The ECC has also directed Petroleum Ministry to seek ratification of decision from the Cabinet before its implementation. "IFEM will fall in controlled-deregulation because the Oil and Gas Regulatory Authority (Ogra) will notify it from one destination to other destination but so far as prices of petroleum products are concerned, refineries and OMCs will determine the prices on monthly basis whereas Ogra will monitor it," the official said, adding that imported price will be benchmark for prices and refineries as well, as OMCs will not be allowed to charge over set ''bench mark price'' to protect consumers interests. He said that in new oil pricing formula, the role of Ogra was more effective.

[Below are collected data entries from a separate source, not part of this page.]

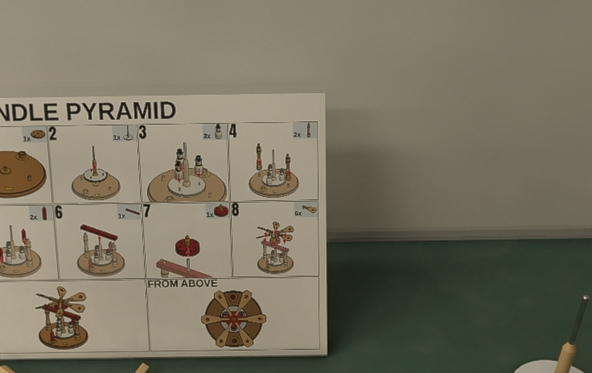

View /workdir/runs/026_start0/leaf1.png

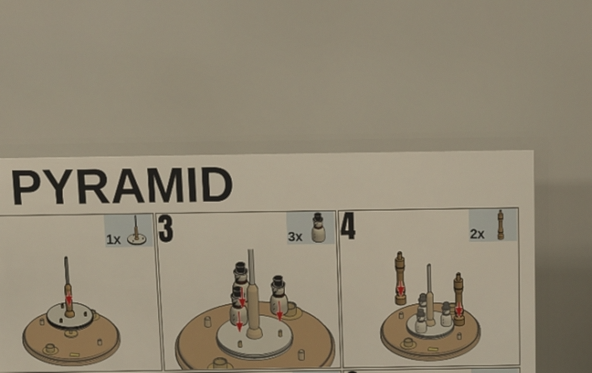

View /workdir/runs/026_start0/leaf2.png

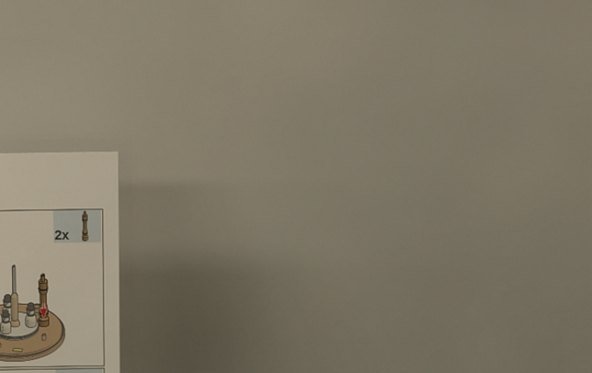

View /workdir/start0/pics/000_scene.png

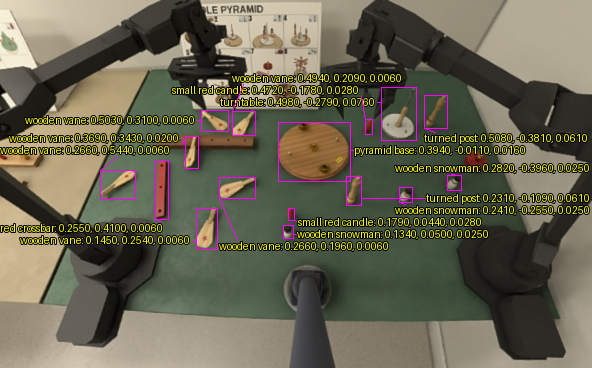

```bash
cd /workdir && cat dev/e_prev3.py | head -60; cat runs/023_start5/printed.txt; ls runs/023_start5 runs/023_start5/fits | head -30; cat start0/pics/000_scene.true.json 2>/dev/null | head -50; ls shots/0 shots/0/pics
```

The official said that in the new approved oil pricing formula, the distortion in prices between locally produced and imported product had been removed by setting ''actual import price'' as bench mark for prices of all petroleum products.
The government had fixed margins of OMCs and dealers, which will be slashed from existing 1.75 per litre to Rs 1.50 per litre and Rs 2.17 per litre to Rs 1.87 per litre on petrol respectively. The margin of OMCs on HOBC will decline from existing Rs 1.98 per litre to Rs 1.72 per litre and dealers margin from existing Rs 2.48 per litre to Rs 2.15 per litre.
Oil refineries have been urging government to link price of motor gasoline with ''actual import price'' to secure them from loss of Rs 3 to Rs 4 per litre. "Now, the distortion impact in price of petrol between locally produced and imported has been removed after fixing ''actual import price'' as bench mark for motor gasoline," the official said, adding that due to difference between imported and locally produced motor gasoline, OMCs had submitted claims to release money on account of price differential claims. "After new pricing formula, the government will have to face no burden on account of price differential claims on imported motor gasoline," he added.